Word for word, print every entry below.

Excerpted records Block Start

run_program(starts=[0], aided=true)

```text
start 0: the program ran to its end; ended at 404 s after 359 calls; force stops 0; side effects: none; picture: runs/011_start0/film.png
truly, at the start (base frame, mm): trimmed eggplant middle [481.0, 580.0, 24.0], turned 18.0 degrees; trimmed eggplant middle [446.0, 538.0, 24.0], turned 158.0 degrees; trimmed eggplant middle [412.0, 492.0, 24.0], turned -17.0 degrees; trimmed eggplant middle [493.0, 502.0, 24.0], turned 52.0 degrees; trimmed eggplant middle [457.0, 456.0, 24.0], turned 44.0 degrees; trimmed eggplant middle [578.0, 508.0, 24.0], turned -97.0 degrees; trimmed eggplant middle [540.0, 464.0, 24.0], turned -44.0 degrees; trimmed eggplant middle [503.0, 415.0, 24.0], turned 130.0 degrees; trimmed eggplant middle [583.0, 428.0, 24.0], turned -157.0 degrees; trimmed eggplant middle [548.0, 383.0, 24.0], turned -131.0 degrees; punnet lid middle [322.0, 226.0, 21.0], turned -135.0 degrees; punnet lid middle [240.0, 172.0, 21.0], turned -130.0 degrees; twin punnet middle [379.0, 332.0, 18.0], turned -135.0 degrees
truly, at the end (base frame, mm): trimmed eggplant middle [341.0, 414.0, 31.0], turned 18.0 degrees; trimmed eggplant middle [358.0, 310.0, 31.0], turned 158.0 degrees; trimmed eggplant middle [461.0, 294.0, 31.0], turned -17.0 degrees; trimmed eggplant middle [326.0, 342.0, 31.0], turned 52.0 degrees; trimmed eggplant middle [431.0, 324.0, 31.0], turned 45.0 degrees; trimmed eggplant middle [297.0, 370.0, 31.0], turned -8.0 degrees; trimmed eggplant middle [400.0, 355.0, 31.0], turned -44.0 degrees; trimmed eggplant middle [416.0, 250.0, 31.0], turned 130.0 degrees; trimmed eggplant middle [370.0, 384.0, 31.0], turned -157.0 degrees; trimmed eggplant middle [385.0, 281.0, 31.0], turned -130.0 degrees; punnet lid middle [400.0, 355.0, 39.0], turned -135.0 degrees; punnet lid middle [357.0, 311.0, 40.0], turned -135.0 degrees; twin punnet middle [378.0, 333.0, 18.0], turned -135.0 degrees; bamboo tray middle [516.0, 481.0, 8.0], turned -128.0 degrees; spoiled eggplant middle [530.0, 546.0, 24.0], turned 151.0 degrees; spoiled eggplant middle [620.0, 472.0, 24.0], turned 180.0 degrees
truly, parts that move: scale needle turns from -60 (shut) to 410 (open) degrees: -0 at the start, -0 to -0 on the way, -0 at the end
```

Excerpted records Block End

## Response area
run_program(starts=[0], aided=true)

```text
start 0: the program ran to its end; ended at 404 s after 359 calls; force stops 0; side effects: none; picture: runs/011_start0/film.png
truly, at the start (base frame, mm): trimmed eggplant middle [481.0, 580.0, 24.0], turned 18.0 degrees; trimmed eggplant middle [446.0, 538.0, 24.0], turned 158.0 degrees; trimmed eggplant middle [412.0, 492.0, 24.0], turned -17.0 degrees; trimmed eggplant middle [493.0, 502.0, 24.0], turned 52.0 degrees; trimmed eggplant middle [457.0, 456.0, 24.0], turned 44.0 degrees; trimmed eggplant middle [578.0, 508.0, 24.0], turned -97.0 degrees; trimmed eggplant middle [540.0, 464.0, 24.0], turned -44.0 degrees; trimmed eggplant middle [503.0, 415.0, 24.0], turned 130.0 degrees; trimmed eggplant middle [583.0, 428.0, 24.0], turned -157.0 degrees; trimmed eggplant middle [548.0, 383.0, 24.0], turned -131.0 degrees; punnet lid middle [322.0, 226.0, 21.0], turned -135.0 degrees; punnet lid middle [240.0, 172.0, 21.0], turned -130.0 degrees; twin punnet middle [379.0, 332.0, 18.0], turned -135.0 degrees
truly, at the end (base frame, mm): trimmed eggplant middle [341.0, 414.0, 31.0], turned 18.0 degrees; trimmed eggplant middle [358.0, 310.0, 31.0], turned 158.0 degrees; trimmed eggplant middle [461.0, 294.0, 31.0], turned -17.0 degrees; trimmed eggplant middle [326.0, 342.0, 31.0], turned 52.0 degrees; trimmed eggplant middle [431.0, 324.0, 31.0], turned 45.0 degrees; trimmed eggplant middle [297.0, 370.0, 31.0], turned -8.0 degrees; trimmed eggplant middle [400.0, 355.0, 31.0], turned -44.0 degrees; trimmed eggplant middle [416.0, 250.0, 31.0], turned 130.0 degrees; trimmed eggplant middle [370.0, 384.0, 31.0], turned -157.0 degrees; trimmed eggplant middle [385.0, 281.0, 31.0], turned -130.0 degrees; punnet lid middle [400.0, 355.0, 39.0], turned -135.0 degrees; punnet lid middle [357.0, 311.0, 40.0], turned -135.0 degrees; twin punnet middle [378.0, 333.0, 18.0], turned -135.0 degrees; bamboo tray middle [516.0, 481.0, 8.0], turned -128.0 degrees; spoiled eggplant middle [530.0, 546.0, 24.0], turned 151.0 degrees; spoiled eggplant middle [620.0, 472.0, 24.0], turned 180.0 degrees
truly, parts that move: scale needle turns from -60 (shut) to 410 (open) degrees: -0 at the start, -0 to -0 on the way, -0 at the end
```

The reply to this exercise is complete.